August 14, 2007 | Insatiable Critic

L’Impero’s New Flame Has a Southern Accent

Michael White brings three star dazzle to L'Impero's kitchen.  Photo: Steven Richter
Michael White brings three star dazzle to L'Impero's kitchen.                Photo: Steven Richter

        In Manhattan’s spring shuffle of three star toques, Fiamma’s Michael White is now king of departed chef Scott Conant’s three star kitchen at L’Impero. And his new menu reflects the dazzling sunniness of Southern Italy’s markets and White’s own unleashed exuberance. Clearly he’s feeling reborn after a retreat with his family in Italy’s boot…ready to reinvent himself after his seemingly sudden split from BRGuest’s dynamic Steve Hanson. 

        White is unabashedly in love with the intensity of lemons and eggplant and pecorino from Campania, Sicily, Sardinia…infatuated with the sweetness of honey and vin cotto (a flavoring made with reduced wine must (must being what’s left after the grapes are pressed and the juice is collected),.  “I have a partner who lets me make spaghetti on the chitarra, hand-made orecchiette and my own home made maccheroni,” he marvels.  He’s discreet, not naming names but it’s difficult to imagine Mr. Efficiency, the master of systems, the driven and successful Fiamma boss Steve Hanson, benignly indulging a couple of cooks racking up hours over oodles of hand-rolled noodles.

        Tonight that very special maccheroni comes deliciously sauced with Neapolitan pork shoulder ragu on the four course prix fixe which is still a bargain at a post-inflation $64. And the charming sommelier indulges us with a $45 red Einbecker from Alto Adige, lightly chilled at his suggestion like a Beaujolais, perfect for a summer night.
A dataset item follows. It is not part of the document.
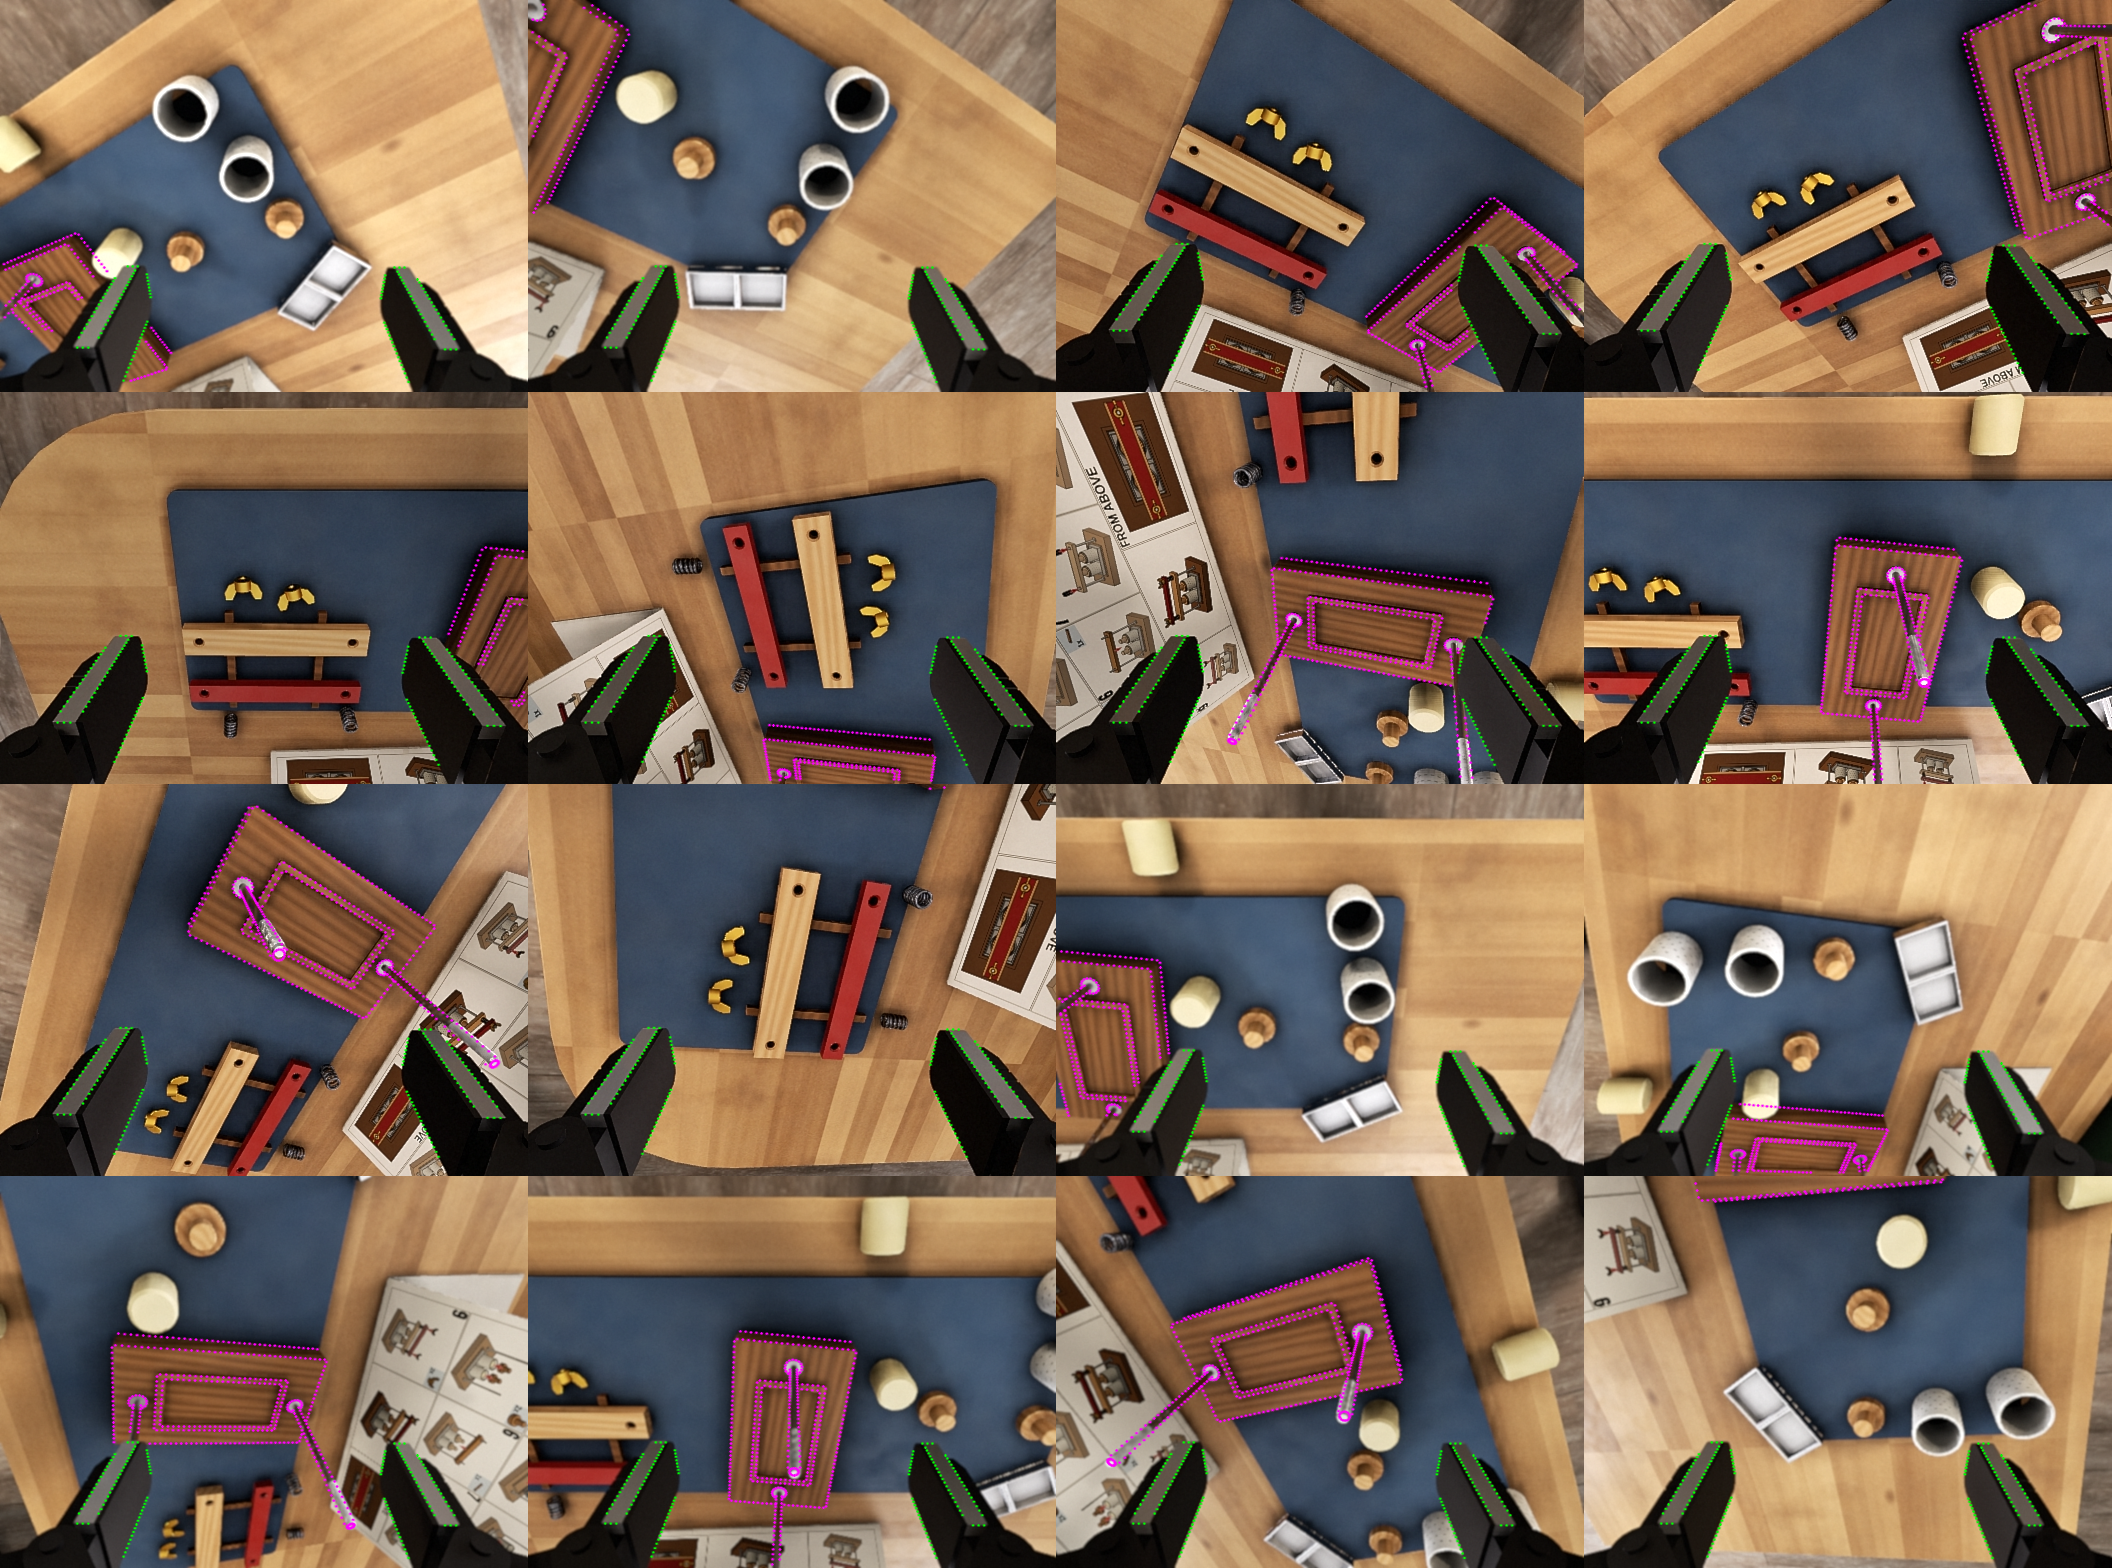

Olive oil braised halibut gets decked out with artichoke caponata.     Photo: Steven Richter

        Burrata sits in a pool of gently spiced and chilled tomato zuppa. Clams with real clam flavor ring a crispy cod fritter in a garlicky brodetto. There’s a delicious flurry of ingredients with grilled octopus: celery hearts, olives and bottarga vinaigrette. Roasted monkfish in a white bean-and-mussel broth has a sharp tang of confit’d lemon, though once the lemon has been eaten, the fish itself is bland and needs to be dragged through its lemon-zinged oil.

        I know some of this doesn’t sound very Italian, certainly not traditional Italian. Though melded from the imported goodies in White’s Italian cupboard, these nuova cucina hijinks  are hardly what you find in the land where three or four ingredients typically make the dish. Indeed White’s spirited celebration can be over-the-top, as with grilled strip steak and corn crema, layered with sweet and sour peppers and rosemary salt. Something sweet, something bitter, something salty, something’s wrong.  It’s also a long way from Conant’s more minimal rusticity that so many serious gourmands adored, me for one. 

        The difference between Conant’s crusty roasted goat (great four out of five times) and White’s effete braised goat disguised with stewed eggplant, tomato, anchovy and gremolata is the perfect example. Still I am sure many New Yorkers -- desperate for constant stimulation -- will be delighted. But it’s not unlike what we adore at A Voce and Insieme.   And it’s early. At some point, he may come to see that less can occasionally be more.

        Meanwhile the dining room needs a drill. Caught up in the launch of the new chef’s initial menu, first here and later this fall at the partners’ even riskier Alto, it feels to me as if managing partner Chris Cannon has let the lesser levels of dining crew adrift. The runners who deliver the food frequently garble their dutifully memorized descriptions of each dish. A few servers need to be taught how to approach a table, how to set down a plate without exhaling a sigh of relief that it got there safely. Someone might coach the new man toting bread how to smile and what to say rather than, “Here is the bread.”

         The young female floor captain in skirt and blouse and cardigan, garb for a study date, should be dressed in something black and sleek or fluttery, so she looks like she’s actually working in Vincent Wolfe’s sexy boudoir/dining room. I’m talking stars here.  I have never wanted to give them but I know what they ought to mean. And there’s still a special thrill in coming east on 42nd Street, escaping into the Time Again world of Tudor City and finding this hidden treasure.